Saalbau Waldorfschule Nürtingen

Mit einer Sonnenblume werden die Kinder an ihrem ersten Schultag von ihrem Klassenlehrer oder ihrer Klassenlehrerein in Empfang genommen. Sie begleiten und führen die Kinder durch die nächsten achte Schuljahre, begrüßen sie jeden Morgen zum Hauptunterricht und geben darüber hinaus auch den ein oder anderen Fachunterricht. In der Unterstufe, die die Klassen eins bis vier umfasst, steht ein stark bildhaft geprägter Unterricht im Mittelpunkt.

Nicht trockene und abstrakte Begriff, die die Kinder intellektuell ermüden, sondern lebensvolle Bilder, die die Phantasiekräfte der Kinder stärken, erhalten ihre gesunde Aufnahmefähigkeit. Die Erzählstoffe, aus denen sich diese Bilder entwickeln, sind in der ersten Klasse vor allem Märchen, in der zweiten Klasse Legende und Fabeln, in der dritten Klasse Texte aus dem Alten Testament und in der vierten Klasse die nordischen Götter- und Heldensagen.

Im Laufe der ersten Klasse werden alle Buchstaben eingeführt; erst werden sie geschrieben, dann wird das Selbstgeschriebene gelesen. In der zweiten Klasse wird das Lesen zielbewusster geübt und es wird ein Lesebuch eingeführt. So kommen die Kinder langsam und behutsam aus ihrer gegenständlichen Welt in eine Welt abstrakter Zeichen, der Übergang wird ihnen durch die Phantasiebilder leichtgemacht.

Neben dem Schreiben werden die Grundrechenarten eingeführt. Dabei werden die Zahlen als Teile einer Einheit betrachtet: Es wird ein Bort, eine Wegstrecke oder ein Königreich geteilt. Beim Teilen können die Kinder durch die vielen Variationsmöglichkeiten schöpferischer denken als beim festgelegten Addieren. Das Einüben von Zahlenreihen geschieht durch Bewegung (Schritte, Stampfen, Händeklatschen) und Rhythmus spielerisch und einprägsam zugleich. In der zweiten Klasse können die Kinder das ganze Einmaleins aus der Bewegung heraus vorsprechen.

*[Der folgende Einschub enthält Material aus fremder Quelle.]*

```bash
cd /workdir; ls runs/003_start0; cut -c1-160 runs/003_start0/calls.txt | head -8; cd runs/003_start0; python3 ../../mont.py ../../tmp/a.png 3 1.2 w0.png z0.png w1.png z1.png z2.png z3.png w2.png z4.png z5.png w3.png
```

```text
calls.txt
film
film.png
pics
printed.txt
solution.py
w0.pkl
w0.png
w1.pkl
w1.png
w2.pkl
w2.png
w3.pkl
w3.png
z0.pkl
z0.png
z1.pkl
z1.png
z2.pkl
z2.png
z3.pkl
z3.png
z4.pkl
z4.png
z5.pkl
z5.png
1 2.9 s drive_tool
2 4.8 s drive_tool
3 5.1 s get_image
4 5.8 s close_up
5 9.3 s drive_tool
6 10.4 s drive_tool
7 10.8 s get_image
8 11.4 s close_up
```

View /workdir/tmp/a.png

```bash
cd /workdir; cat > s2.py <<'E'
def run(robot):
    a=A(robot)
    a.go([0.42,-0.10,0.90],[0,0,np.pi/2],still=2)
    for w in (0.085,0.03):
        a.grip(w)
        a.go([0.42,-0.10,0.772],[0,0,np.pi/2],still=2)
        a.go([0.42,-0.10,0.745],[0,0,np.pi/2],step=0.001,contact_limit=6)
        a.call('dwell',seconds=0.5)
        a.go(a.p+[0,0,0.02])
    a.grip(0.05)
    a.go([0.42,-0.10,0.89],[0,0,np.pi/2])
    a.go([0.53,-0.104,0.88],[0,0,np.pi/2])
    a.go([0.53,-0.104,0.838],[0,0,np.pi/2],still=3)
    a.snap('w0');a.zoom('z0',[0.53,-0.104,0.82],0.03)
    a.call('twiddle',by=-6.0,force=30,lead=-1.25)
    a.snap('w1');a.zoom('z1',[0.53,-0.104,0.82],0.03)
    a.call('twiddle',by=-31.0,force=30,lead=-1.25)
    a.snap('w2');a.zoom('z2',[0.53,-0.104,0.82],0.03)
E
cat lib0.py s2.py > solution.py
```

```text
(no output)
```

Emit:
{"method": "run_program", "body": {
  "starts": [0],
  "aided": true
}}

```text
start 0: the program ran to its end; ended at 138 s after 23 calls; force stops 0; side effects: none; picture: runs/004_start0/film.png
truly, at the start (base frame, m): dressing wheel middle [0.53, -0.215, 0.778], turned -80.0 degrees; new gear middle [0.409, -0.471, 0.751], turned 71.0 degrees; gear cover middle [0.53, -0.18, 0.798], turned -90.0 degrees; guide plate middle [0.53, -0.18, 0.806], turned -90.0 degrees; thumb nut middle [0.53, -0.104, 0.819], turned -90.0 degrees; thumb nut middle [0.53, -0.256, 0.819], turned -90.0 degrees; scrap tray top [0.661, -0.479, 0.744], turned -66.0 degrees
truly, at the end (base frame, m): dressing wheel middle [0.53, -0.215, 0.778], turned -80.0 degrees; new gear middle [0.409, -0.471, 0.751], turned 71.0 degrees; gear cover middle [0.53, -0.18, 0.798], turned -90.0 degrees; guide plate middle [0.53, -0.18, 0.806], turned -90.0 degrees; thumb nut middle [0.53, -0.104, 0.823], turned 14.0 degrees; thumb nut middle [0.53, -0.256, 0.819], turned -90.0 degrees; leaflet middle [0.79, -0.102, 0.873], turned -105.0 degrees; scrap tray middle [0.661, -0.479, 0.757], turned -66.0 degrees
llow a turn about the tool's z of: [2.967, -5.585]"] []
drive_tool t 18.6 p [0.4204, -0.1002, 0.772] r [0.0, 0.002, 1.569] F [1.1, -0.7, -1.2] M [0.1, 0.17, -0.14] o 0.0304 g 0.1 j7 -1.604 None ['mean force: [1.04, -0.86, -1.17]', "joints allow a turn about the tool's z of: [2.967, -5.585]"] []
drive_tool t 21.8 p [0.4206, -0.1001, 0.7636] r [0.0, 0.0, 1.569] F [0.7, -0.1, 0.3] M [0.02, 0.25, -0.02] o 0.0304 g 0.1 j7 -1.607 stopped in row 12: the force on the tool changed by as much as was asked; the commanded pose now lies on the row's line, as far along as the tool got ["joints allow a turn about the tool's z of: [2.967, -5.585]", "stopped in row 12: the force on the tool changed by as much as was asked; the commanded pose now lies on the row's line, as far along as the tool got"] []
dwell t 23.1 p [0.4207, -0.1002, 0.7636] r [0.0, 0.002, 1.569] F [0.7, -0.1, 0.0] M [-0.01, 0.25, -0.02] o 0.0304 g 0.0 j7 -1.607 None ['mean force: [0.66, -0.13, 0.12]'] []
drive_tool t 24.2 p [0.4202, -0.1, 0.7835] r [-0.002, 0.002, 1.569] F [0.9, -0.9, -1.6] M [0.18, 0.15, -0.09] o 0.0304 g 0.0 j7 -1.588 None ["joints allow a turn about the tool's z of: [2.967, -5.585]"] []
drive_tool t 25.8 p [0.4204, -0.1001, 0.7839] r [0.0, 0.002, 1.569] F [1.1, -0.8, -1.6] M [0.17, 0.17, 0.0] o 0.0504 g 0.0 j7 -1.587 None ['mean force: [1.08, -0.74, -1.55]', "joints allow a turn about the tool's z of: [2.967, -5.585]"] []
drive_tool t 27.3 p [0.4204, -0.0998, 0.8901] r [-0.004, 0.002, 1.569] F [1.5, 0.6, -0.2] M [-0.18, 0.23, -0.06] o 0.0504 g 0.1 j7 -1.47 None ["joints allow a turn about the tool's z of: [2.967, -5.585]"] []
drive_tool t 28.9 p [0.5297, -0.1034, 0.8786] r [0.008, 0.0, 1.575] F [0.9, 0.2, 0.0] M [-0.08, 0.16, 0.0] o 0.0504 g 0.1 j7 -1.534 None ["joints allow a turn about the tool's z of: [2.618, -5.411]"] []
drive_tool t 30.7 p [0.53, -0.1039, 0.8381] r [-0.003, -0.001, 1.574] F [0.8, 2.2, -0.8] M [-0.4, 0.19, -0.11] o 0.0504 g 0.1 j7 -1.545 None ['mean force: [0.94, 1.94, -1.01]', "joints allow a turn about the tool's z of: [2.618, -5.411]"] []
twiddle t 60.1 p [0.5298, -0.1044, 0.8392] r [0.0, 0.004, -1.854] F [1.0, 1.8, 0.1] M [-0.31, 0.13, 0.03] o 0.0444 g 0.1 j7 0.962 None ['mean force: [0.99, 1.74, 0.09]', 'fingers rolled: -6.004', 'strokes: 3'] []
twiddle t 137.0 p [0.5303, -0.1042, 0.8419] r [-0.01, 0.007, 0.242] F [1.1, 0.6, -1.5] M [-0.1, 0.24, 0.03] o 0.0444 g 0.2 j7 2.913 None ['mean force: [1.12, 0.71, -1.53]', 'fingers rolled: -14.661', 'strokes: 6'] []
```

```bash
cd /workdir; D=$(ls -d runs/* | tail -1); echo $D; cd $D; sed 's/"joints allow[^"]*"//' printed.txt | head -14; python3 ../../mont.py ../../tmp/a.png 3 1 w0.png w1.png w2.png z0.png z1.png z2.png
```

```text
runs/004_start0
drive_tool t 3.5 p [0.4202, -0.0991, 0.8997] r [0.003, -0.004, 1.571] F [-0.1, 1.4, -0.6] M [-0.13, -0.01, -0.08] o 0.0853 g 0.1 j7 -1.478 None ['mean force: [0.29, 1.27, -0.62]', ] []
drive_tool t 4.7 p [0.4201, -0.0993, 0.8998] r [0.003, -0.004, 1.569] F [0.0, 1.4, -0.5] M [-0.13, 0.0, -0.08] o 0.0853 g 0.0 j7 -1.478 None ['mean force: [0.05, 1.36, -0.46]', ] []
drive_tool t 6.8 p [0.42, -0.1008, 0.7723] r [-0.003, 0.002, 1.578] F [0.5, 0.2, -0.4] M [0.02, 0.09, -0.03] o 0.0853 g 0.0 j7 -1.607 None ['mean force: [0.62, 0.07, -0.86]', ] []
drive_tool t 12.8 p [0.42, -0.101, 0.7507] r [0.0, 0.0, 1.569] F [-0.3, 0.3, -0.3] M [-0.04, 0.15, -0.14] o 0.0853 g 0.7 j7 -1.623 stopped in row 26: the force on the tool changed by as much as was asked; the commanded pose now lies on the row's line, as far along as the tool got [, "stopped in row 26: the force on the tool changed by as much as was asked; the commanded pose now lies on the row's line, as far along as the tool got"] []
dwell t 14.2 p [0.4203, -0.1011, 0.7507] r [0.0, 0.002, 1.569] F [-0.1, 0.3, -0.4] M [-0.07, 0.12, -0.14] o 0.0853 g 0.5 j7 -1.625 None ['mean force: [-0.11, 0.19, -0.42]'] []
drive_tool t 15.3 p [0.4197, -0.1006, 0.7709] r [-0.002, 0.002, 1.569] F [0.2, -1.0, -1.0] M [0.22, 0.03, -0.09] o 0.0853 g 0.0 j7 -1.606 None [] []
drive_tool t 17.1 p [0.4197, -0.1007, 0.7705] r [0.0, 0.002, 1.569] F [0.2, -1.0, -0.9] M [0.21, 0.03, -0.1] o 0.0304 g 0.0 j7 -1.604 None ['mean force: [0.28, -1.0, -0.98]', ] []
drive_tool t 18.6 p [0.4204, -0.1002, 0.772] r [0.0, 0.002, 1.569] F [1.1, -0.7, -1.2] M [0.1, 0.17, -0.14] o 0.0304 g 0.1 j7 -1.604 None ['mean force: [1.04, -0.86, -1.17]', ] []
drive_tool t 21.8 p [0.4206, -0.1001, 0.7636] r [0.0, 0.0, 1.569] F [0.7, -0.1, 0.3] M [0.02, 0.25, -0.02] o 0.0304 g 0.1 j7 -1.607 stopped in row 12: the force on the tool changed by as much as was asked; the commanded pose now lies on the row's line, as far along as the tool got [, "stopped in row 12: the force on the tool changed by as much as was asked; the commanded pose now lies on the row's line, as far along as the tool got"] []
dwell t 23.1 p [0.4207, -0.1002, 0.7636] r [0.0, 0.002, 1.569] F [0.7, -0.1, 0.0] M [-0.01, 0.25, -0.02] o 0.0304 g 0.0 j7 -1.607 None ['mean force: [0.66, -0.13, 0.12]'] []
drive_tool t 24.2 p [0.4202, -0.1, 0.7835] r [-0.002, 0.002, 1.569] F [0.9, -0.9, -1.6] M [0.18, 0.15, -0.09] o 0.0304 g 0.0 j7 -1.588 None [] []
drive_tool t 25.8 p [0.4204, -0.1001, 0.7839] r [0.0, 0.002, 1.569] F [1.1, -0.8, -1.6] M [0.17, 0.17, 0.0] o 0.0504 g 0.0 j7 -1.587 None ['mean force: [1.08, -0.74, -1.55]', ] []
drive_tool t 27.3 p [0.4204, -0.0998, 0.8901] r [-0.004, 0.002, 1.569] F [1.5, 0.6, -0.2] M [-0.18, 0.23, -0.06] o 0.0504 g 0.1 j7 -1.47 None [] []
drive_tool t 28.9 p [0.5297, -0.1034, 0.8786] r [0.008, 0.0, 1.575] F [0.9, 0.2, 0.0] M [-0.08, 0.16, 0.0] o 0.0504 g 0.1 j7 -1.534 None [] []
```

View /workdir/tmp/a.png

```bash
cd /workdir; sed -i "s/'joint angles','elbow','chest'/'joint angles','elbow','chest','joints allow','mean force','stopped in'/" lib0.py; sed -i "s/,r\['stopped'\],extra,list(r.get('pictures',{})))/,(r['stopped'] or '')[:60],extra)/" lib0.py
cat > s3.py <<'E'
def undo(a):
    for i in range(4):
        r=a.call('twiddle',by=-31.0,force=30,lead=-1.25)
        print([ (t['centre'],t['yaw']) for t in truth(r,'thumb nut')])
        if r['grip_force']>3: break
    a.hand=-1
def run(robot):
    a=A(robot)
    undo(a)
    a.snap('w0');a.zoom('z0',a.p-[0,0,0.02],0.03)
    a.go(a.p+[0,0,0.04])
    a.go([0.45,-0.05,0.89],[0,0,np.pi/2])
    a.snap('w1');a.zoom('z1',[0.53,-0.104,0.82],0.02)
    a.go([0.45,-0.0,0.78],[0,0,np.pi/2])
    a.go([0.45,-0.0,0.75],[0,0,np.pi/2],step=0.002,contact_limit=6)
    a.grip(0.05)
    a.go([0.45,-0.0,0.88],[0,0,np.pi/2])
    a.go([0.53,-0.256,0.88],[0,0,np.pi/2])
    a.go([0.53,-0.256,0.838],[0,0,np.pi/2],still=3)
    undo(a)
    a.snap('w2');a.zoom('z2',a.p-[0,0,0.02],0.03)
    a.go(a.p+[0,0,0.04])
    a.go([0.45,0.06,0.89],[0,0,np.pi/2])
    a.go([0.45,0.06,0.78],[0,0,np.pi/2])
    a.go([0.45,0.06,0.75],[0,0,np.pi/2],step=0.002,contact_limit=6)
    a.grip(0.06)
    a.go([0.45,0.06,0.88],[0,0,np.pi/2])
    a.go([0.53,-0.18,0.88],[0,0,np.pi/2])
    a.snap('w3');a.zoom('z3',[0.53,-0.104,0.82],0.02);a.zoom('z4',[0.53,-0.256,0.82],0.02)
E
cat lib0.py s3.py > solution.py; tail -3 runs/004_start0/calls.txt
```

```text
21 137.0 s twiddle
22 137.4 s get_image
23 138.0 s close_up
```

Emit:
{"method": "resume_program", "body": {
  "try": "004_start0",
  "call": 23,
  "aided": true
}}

Um das 9. Lebensjahr herum, also in der dritten oder vierten Klasse, tritt das Kind in ein neues Entwicklungsstadium ein. Neue Unterrichtsfächer wie Sachkunde, Heimatkunde und Tierkunde kommen der nun erwachten Fähigkeit der Beobachtung und der starken Lernbegierde entgegen und verbinden die Kinder jetzt verstärkt mit der Außenwelt. In der Heimatkunde werden die unmittelbare Umgebung, ihre Bebauung und ihre Geschichte besprochen. Die Kinder machen mit ihrem Klassenlehrer Ausflüge in die Innenstadt Nürtingens und erkunden zu Fuß den Turm der Stadtkirche oder das Stadtmuseum. Geschichten und Beobachtungen werden von den Kindern in Zeichnungen und Bildern festgehalten.

Der Hausbauepoche in der dritten Klasse geht eine Einführung in die Welt der Maßeinheiten voraus. Die Kinder erfahren, wie Längenmaße in alten Zeiten am Menschen selbst mit Elle und Fuß abgelesen wurden. Dann beginnen sie, in unseren heutigen abstrakten Maßen zu rechnen. Klassenzimmer, Kinderzimmer, Gärten und Schulwege werden ausgemessen, Längen, Flächen und Rauminhalte berechnet. Dieses Wissen wird in der Praxis erprobt, wenn die Klasse ein „richtiges“ Haus baut: Das kann beispielsweise ein gemauerter Stall für unsere Tiere oder ein Unterstellplatz für die Fahrräder des Kindergartens sein – jeder Klasse fallen neue Bauwerke ein, die mit Begeisterung und viel Einsatz errichtet werden und die die Kinder später immer an ihre Unterstufenzeit erinnern.